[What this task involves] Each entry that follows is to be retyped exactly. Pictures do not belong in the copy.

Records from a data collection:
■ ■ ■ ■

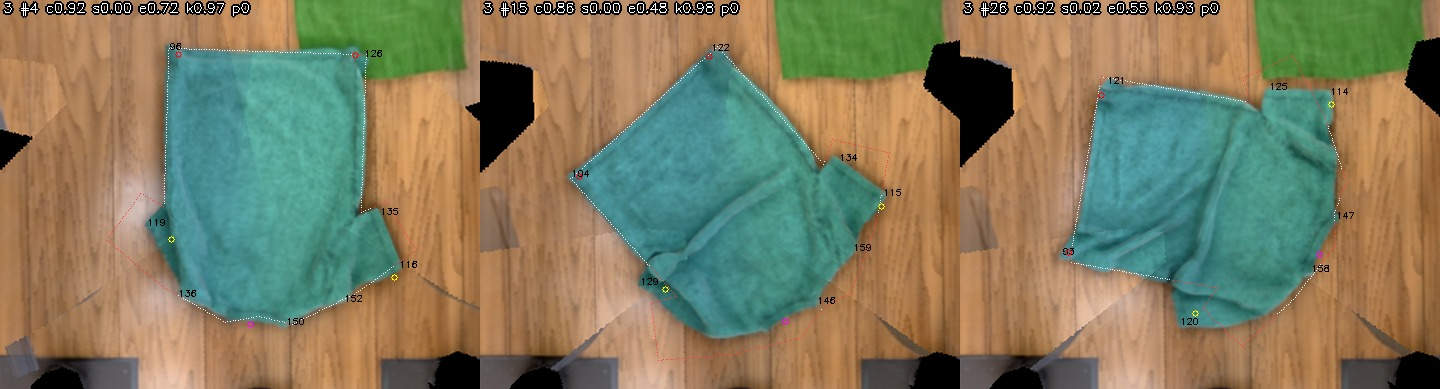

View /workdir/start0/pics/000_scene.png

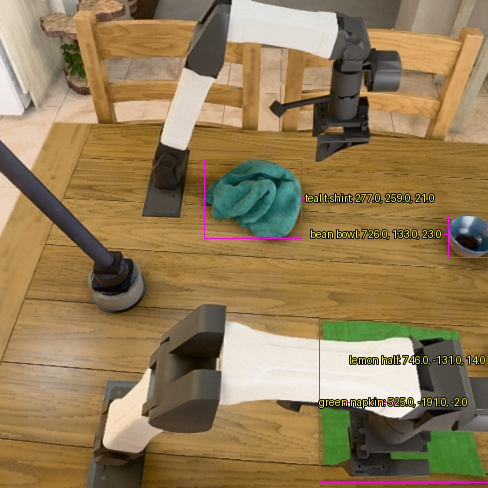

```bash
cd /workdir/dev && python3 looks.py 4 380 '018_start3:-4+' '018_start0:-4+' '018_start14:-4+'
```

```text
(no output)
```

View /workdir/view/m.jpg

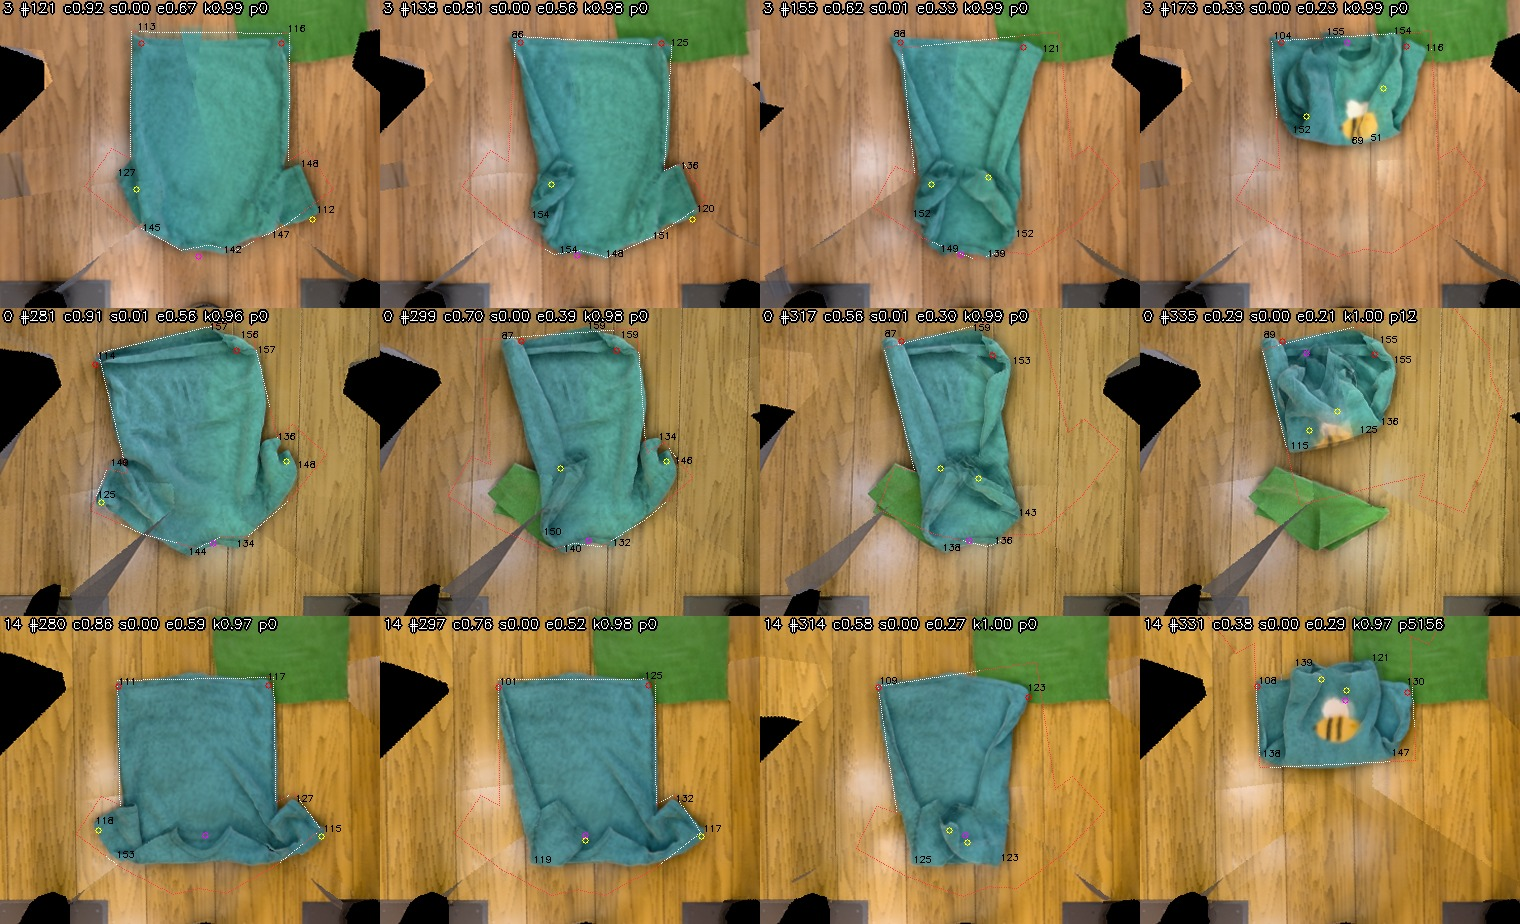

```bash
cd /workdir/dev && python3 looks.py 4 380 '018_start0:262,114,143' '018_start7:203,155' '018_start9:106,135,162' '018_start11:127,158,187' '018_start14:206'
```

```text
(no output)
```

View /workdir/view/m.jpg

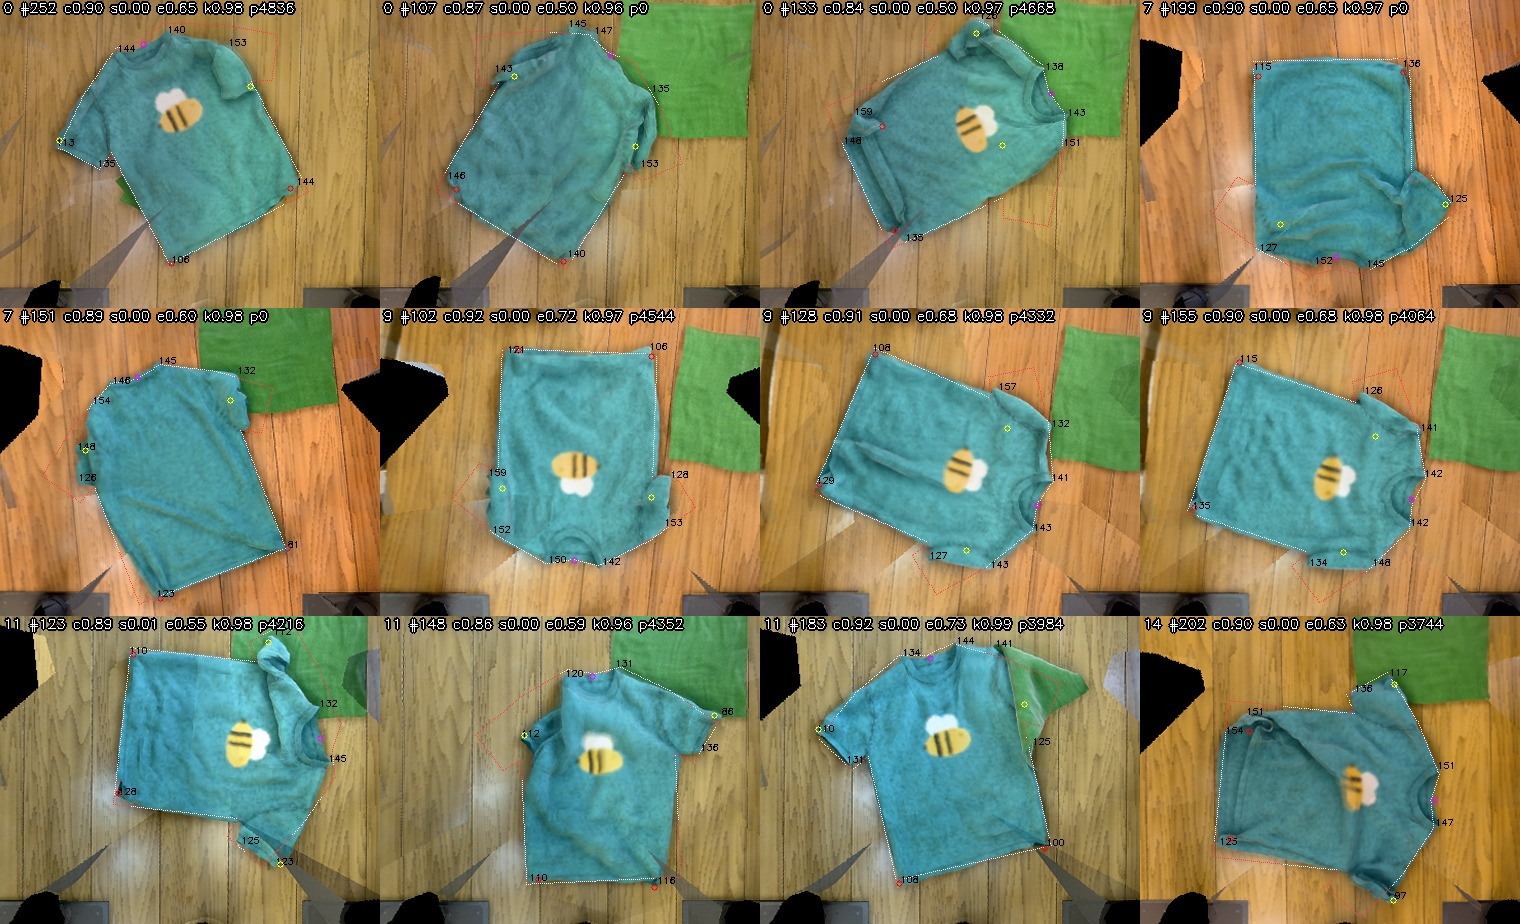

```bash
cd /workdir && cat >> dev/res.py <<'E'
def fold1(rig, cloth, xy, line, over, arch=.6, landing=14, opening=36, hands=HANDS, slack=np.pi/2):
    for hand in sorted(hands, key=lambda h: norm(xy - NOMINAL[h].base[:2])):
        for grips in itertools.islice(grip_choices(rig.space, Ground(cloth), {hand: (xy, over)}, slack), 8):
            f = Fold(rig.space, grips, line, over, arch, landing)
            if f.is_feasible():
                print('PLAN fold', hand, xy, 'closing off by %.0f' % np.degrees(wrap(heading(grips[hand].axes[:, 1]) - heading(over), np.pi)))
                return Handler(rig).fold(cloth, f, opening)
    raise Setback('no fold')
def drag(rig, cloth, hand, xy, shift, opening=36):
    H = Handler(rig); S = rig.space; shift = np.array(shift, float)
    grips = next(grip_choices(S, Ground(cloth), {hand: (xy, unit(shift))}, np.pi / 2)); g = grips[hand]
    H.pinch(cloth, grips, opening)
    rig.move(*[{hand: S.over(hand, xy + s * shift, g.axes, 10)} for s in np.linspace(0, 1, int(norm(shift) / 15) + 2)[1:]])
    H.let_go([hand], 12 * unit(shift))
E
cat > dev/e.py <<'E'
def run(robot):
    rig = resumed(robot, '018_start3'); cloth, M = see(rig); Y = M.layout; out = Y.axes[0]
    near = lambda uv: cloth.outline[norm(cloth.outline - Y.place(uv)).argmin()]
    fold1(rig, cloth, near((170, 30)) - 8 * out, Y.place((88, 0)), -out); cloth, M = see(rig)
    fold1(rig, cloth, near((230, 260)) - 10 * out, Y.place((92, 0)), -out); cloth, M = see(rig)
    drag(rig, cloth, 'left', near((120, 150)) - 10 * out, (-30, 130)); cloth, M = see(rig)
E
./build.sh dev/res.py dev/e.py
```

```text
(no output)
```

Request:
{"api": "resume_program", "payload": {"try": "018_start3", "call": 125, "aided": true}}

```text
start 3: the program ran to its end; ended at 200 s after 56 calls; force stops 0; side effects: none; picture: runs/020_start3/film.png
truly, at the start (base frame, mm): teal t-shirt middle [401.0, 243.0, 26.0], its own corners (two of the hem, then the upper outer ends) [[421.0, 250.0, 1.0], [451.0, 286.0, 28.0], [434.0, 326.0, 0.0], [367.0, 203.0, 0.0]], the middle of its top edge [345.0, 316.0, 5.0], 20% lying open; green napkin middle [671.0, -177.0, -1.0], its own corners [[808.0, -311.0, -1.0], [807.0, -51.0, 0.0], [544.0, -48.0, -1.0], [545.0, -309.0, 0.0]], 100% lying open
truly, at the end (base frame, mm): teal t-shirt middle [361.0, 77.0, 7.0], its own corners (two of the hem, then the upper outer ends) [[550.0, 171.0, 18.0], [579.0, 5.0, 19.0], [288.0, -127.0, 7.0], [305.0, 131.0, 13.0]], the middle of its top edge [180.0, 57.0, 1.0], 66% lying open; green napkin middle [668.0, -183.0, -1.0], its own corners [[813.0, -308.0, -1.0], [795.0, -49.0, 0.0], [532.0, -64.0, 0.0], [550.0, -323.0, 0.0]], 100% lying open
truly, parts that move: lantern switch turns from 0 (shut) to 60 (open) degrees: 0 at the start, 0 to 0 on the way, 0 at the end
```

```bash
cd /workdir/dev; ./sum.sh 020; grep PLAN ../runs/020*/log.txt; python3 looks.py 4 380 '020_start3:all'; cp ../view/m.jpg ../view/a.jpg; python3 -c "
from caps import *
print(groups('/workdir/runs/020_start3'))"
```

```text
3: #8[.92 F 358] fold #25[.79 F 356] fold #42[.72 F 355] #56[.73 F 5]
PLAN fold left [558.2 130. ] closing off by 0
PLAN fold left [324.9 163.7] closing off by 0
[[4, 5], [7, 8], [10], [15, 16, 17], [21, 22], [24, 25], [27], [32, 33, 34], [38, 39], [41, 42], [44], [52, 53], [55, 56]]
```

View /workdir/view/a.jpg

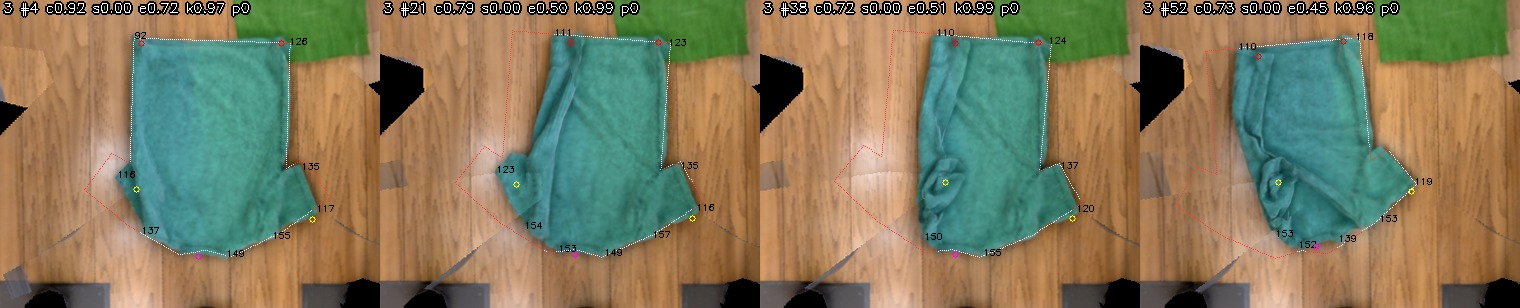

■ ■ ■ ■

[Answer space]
View /workdir/start0/pics/000_scene.png


```bash
cd /workdir/dev && python3 looks.py 4 380 '018_start3:-4+' '018_start0:-4+' '018_start14:-4+'
```

```text
(no output)
```

View /workdir/view/m.jpg


```bash
cd /workdir/dev && python3 looks.py 4 380 '018_start0:262,114,143' '018_start7:203,155' '018_start9:106,135,162' '018_start11:127,158,187' '018_start14:206'
```

```text
(no output)
```

View /workdir/view/m.jpg


```bash
cd /workdir && cat >> dev/res.py <<'E'
def fold1(rig, cloth, xy, line, over, arch=.6, landing=14, opening=36, hands=HANDS, slack=np.pi/2):
    for hand in sorted(hands, key=lambda h: norm(xy - NOMINAL[h].base[:2])):
        for grips in itertools.islice(grip_choices(rig.space, Ground(cloth), {hand: (xy, over)}, slack), 8):
            f = Fold(rig.space, grips, line, over, arch, landing)
            if f.is_feasible():
                print('PLAN fold', hand, xy, 'closing off by %.0f' % np.degrees(wrap(heading(grips[hand].axes[:, 1]) - heading(over), np.pi)))
                return Handler(rig).fold(cloth, f, opening)
    raise Setback('no fold')
def drag(rig, cloth, hand, xy, shift, opening=36):
    H = Handler(rig); S = rig.space; shift = np.array(shift, float)
    grips = next(grip_choices(S, Ground(cloth), {hand: (xy, unit(shift))}, np.pi / 2)); g = grips[hand]
    H.pinch(cloth, grips, opening)
    rig.move(*[{hand: S.over(hand, xy + s * shift, g.axes, 10)} for s in np.linspace(0, 1, int(norm(shift) / 15) + 2)[1:]])
    H.let_go([hand], 12 * unit(shift))
E
cat > dev/e.py <<'E'
def run(robot):
    rig = resumed(robot, '018_start3'); cloth, M = see(rig); Y = M.layout; out = Y.axes[0]
    near = lambda uv: cloth.outline[norm(cloth.outline - Y.place(uv)).argmin()]
    fold1(rig, cloth, near((170, 30)) - 8 * out, Y.place((88, 0)), -out); cloth, M = see(rig)
    fold1(rig, cloth, near((230, 260)) - 10 * out, Y.place((92, 0)), -out); cloth, M = see(rig)
    drag(rig, cloth, 'left', near((120, 150)) - 10 * out, (-30, 130)); cloth, M = see(rig)
E
./build.sh dev/res.py dev/e.py
```

```text
(no output)
```

Request:
{"api": "resume_program", "payload": {"try": "018_start3", "call": 125, "aided": true}}

```text
start 3: the program ran to its end; ended at 200 s after 56 calls; force stops 0; side effects: none; picture: runs/020_start3/film.png
truly, at the start (base frame, mm): teal t-shirt middle [401.0, 243.0, 26.0], its own corners (two of the hem, then the upper outer ends) [[421.0, 250.0, 1.0], [451.0, 286.0, 28.0], [434.0, 326.0, 0.0], [367.0, 203.0, 0.0]], the middle of its top edge [345.0, 316.0, 5.0], 20% lying open; green napkin middle [671.0, -177.0, -1.0], its own corners [[808.0, -311.0, -1.0], [807.0, -51.0, 0.0], [544.0, -48.0, -1.0], [545.0, -309.0, 0.0]], 100% lying open
truly, at the end (base frame, mm): teal t-shirt middle [361.0, 77.0, 7.0], its own corners (two of the hem, then the upper outer ends) [[550.0, 171.0, 18.0], [579.0, 5.0, 19.0], [288.0, -127.0, 7.0], [305.0, 131.0, 13.0]], the middle of its top edge [180.0, 57.0, 1.0], 66% lying open; green napkin middle [668.0, -183.0, -1.0], its own corners [[813.0, -308.0, -1.0], [795.0, -49.0, 0.0], [532.0, -64.0, 0.0], [550.0, -323.0, 0.0]], 100% lying open
truly, parts that move: lantern switch turns from 0 (shut) to 60 (open) degrees: 0 at the start, 0 to 0 on the way, 0 at the end
```

```bash
cd /workdir/dev; ./sum.sh 020; grep PLAN ../runs/020*/log.txt; python3 looks.py 4 380 '020_start3:all'; cp ../view/m.jpg ../view/a.jpg; python3 -c "
from caps import *
print(groups('/workdir/runs/020_start3'))"
```

```text
3: #8[.92 F 358] fold #25[.79 F 356] fold #42[.72 F 355] #56[.73 F 5]
PLAN fold left [558.2 130. ] closing off by 0
PLAN fold left [324.9 163.7] closing off by 0
[[4, 5], [7, 8], [10], [15, 16, 17], [21, 22], [24, 25], [27], [32, 33, 34], [38, 39], [41, 42], [44], [52, 53], [55, 56]]
```

View /workdir/view/a.jpg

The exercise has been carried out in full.